Euronext’s third quarter results show the impact of the acquisition of Borsa Italiana in 2021. Total third-quarter revenue jumped around 71% to €351 million and that was primarily – but not solely – attributable to the acquisition. But even without the acquisition of Borsa Italiana, turnover increased by around 10.2% on a like-for-like basis.

Operating expenses increased at a similar pace, resulting in EBITDA of 203 million euros in the third quarter. This represents an increase of around 72.4% on a reported basis and around 13.7% like-for-like (so even if you exclude the impact of the Borsa Italiana acquisition, Euronext would have performed very well), and EBITDA margin increased to around 58% (from 57.5% in Q3 2020).

income statement

Euronext Investor Relations

Net financing costs increased and Euronext issued more debt to complete the acquisition and net profit in the third quarter was approximately EUR 116 million, representing EPS of EUR 1.08 per share. And that’s about 17% more than Q3 2020 despite the extra spending on interest payments and despite the higher share count. The acquisition of Borsa Italiana is therefore immediately accretive to EPS and will continue to add value as new synergy perks are unlocked.

Euronext expected to generate approximately €60 million per year in annual synergy benefits, which will likely increase EPS by an additional €45 million or 40 cents per share once the new run rate is achieved. in the third year following the closing of the operation (in 2024) .

I’m mainly interested in exchange operators because they have very capex-light business models. In the third quarter of 2021, Euronext recorded an operating cash flow of EUR 213.5m but we should deduct an additional EUR 21m of tax, a profit of EUR 3m attributable to non-controlling interests and the 8.4 EUR million in rents and interest payments. In addition to this, the 213.5 million euros published by Euronext includes a contribution of 35 million euros from changes in working capital.

Cash Flow

Euronext Investor Relations

On an adjusted basis, operating cash flow was approximately €147 million and after deducting €22 million of capital expenditure (as shown in the image above), Euronext generated approximately €125 million euros of free cash flow. Spread over the number of existing shares of just over 107 million shares, this represents almost EUR 1.17 per share in free cash flow.

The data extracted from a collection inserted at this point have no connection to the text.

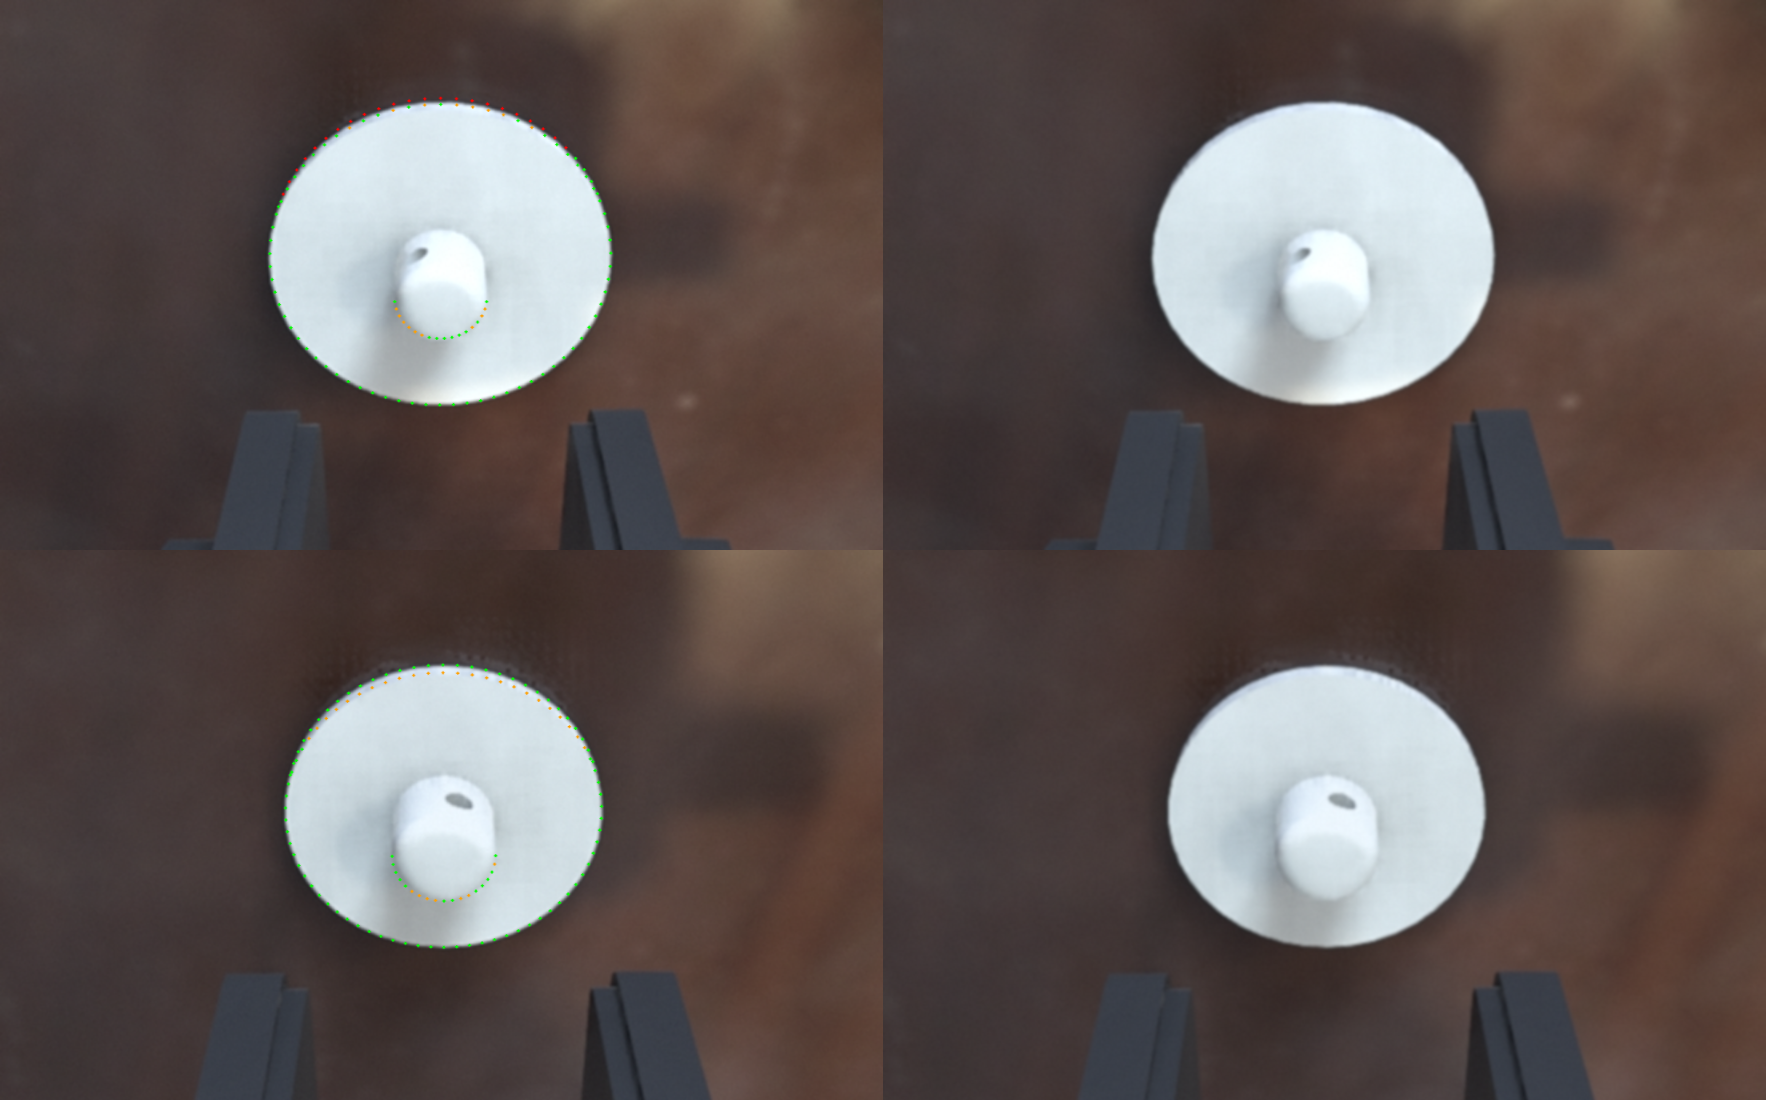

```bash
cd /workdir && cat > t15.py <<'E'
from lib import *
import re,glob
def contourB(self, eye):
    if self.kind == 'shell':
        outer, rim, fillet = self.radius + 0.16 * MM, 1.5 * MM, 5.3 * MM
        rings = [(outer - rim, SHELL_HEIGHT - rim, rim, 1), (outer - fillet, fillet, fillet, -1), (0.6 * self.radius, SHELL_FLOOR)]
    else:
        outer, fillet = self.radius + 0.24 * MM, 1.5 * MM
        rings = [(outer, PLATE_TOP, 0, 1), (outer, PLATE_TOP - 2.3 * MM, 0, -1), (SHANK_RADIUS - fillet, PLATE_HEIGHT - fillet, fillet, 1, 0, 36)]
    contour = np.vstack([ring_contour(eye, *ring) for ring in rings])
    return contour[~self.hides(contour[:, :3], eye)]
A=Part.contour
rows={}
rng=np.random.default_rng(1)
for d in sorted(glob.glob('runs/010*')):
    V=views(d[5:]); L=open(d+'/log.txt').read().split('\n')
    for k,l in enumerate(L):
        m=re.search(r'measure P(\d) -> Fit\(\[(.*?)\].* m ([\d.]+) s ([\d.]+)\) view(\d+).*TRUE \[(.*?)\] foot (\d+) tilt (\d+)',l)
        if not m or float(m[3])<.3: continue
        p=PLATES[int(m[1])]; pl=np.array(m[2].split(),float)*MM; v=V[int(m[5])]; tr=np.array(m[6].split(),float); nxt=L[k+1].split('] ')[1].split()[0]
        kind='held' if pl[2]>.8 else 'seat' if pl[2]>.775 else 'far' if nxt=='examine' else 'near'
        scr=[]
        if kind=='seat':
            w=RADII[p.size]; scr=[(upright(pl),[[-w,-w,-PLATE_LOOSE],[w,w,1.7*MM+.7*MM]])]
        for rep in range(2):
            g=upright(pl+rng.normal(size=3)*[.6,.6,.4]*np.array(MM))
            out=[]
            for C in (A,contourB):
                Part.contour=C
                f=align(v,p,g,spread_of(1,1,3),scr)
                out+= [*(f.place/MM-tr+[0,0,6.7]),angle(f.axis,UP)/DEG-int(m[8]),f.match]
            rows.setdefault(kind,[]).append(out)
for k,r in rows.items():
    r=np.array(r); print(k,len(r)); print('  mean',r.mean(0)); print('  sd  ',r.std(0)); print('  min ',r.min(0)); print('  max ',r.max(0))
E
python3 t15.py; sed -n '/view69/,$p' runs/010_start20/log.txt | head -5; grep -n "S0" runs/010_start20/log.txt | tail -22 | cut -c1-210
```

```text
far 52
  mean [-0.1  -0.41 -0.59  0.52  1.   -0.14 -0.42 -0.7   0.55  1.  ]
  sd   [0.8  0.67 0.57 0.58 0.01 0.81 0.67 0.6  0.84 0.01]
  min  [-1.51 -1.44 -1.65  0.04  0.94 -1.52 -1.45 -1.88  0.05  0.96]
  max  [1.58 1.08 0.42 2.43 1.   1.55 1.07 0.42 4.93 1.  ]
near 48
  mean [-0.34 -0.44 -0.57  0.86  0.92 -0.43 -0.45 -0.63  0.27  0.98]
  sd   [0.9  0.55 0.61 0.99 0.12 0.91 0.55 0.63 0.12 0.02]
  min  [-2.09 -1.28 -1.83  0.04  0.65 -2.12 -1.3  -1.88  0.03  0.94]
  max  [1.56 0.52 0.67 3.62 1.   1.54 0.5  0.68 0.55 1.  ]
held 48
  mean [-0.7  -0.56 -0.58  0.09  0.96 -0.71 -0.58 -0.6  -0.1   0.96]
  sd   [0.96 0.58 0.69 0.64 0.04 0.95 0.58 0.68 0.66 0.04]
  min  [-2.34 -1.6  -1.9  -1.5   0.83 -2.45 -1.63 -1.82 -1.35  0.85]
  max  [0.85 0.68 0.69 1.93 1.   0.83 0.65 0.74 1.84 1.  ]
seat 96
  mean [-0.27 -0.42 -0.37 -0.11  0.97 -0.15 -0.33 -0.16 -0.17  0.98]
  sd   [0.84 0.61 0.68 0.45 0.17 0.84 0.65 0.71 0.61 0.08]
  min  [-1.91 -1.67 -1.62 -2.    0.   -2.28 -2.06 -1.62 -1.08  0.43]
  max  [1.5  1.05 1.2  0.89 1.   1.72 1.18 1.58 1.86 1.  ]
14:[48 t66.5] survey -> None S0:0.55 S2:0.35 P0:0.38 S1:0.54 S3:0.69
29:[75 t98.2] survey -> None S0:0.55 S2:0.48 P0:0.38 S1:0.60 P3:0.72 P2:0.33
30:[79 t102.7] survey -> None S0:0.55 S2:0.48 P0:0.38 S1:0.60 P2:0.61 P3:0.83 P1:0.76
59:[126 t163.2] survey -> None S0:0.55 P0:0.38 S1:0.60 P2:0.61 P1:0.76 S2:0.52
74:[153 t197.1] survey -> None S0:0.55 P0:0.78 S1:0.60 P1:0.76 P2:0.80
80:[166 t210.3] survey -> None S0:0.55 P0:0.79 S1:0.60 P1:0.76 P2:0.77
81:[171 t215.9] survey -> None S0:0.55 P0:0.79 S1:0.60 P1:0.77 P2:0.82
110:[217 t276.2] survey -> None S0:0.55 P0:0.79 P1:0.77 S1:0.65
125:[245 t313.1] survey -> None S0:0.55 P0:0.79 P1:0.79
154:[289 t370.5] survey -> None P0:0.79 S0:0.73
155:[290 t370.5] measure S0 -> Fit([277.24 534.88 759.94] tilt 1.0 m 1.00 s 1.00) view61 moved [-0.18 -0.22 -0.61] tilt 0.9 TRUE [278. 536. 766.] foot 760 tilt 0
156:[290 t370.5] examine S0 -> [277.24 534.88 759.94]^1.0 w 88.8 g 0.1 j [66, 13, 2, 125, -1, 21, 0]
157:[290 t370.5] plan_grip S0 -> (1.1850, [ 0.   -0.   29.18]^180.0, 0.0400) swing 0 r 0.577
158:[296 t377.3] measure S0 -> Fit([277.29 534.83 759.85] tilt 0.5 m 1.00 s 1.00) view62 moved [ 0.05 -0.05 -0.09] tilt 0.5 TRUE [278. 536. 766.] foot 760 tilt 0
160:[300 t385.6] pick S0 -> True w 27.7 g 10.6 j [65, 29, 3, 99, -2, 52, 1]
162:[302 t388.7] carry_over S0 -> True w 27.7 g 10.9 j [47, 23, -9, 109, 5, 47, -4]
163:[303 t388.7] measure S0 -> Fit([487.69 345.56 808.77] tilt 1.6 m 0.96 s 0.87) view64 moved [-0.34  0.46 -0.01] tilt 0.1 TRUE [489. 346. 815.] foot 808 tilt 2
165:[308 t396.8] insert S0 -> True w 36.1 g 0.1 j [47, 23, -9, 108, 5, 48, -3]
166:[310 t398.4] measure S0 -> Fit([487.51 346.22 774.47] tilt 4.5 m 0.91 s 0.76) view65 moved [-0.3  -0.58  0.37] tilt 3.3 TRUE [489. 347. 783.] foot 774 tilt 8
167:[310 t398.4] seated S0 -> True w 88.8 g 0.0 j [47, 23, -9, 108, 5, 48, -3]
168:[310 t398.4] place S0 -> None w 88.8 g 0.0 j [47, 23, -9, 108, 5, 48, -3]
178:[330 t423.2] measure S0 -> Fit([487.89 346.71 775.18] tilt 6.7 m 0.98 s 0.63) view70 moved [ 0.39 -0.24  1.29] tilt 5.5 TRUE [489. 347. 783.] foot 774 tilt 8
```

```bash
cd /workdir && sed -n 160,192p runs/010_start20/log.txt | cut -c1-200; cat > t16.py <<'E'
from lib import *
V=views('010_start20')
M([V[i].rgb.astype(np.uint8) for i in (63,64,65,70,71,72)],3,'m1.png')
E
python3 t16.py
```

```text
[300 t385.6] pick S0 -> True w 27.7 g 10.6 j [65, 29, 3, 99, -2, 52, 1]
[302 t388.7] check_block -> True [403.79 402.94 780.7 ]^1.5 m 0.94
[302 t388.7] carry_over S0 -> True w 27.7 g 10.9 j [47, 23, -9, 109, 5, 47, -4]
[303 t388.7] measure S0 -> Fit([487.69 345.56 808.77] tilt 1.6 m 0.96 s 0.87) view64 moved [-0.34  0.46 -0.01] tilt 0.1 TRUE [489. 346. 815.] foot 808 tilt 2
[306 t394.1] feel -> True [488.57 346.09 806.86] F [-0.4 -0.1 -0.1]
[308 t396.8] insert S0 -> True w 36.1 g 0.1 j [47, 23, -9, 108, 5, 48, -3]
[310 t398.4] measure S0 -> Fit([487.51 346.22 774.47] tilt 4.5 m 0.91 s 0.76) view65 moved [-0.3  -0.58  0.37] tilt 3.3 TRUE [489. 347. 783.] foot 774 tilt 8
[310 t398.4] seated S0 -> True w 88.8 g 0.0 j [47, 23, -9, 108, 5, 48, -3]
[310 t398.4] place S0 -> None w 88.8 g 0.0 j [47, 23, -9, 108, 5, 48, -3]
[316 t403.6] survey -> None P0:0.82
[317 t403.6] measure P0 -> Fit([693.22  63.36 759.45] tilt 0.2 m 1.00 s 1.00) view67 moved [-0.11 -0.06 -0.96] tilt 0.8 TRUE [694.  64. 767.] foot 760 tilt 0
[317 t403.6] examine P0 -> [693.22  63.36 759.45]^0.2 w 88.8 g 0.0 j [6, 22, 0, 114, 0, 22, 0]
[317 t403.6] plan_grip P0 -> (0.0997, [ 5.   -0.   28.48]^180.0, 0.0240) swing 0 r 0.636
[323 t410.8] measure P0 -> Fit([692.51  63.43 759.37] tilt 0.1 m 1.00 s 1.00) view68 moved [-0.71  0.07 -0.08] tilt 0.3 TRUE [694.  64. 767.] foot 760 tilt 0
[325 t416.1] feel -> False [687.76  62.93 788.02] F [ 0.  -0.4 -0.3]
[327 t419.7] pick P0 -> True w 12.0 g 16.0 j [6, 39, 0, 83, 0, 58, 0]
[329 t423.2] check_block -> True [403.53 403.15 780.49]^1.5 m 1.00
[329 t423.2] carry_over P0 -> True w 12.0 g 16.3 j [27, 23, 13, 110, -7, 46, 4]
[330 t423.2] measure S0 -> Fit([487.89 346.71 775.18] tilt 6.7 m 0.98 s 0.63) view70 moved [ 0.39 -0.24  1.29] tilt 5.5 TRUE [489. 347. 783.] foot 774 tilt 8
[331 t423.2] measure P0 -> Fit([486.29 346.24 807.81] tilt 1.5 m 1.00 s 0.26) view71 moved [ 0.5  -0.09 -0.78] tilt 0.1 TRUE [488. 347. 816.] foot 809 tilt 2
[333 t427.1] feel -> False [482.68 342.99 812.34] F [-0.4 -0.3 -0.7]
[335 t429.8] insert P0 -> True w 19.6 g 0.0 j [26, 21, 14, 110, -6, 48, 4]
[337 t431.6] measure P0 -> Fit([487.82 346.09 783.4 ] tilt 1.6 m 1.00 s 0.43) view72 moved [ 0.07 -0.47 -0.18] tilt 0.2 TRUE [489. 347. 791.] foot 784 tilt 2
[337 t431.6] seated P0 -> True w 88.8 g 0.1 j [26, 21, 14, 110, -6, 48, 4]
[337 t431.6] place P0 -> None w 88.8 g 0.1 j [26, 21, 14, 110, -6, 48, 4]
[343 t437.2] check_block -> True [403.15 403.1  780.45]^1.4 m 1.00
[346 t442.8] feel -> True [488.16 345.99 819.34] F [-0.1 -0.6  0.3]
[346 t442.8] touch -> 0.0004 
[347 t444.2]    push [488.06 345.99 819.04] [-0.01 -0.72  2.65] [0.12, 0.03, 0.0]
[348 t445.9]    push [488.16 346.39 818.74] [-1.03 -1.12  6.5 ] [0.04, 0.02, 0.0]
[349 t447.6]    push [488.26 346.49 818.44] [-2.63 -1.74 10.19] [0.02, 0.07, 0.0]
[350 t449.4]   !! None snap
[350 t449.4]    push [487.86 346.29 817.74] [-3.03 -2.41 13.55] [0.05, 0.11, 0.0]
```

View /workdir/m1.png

While it might not be easy to pull the trigger by paying 20 times Euronext earnings, the current free cash flow yield of 5.5% isn’t bad at all. Additionally, as the business unlocks additional synergy benefits, the free cash flow yield will increase by approximately 6%.

Euronext pays a dividend but also retains a substantial amount of cash on its balance sheet, which will help reduce its 3.15 billion euros in gross debt. This will subsequently reduce interest expense and further increase free cash flow.

Investment thesis

I was happy to see Euronext acquire Borsa Italiana as there are only a handful of exchanges left that are worth pursuing and could add value to the Euronext group. Unfortunately, the company had to complete a rights issue to raise funds to help fund the acquisition, but this also created the opportunity to add to the position at the issue price of less than EUR 60 per share. In addition, existing shareholders were able to request an over-allotment which acquired more shares at the already low price than the allotment if only the rights were exercised.

I have a long position on Euronext and I continue to sell put options with out-of-the-money strike prices. I have currently written two puts with a strike price of EUR 80 expiring in March. If Euronext is trading below EUR 80 at expiry, I will essentially buy stocks at a free cash flow yield north of 6%, which is fine with me.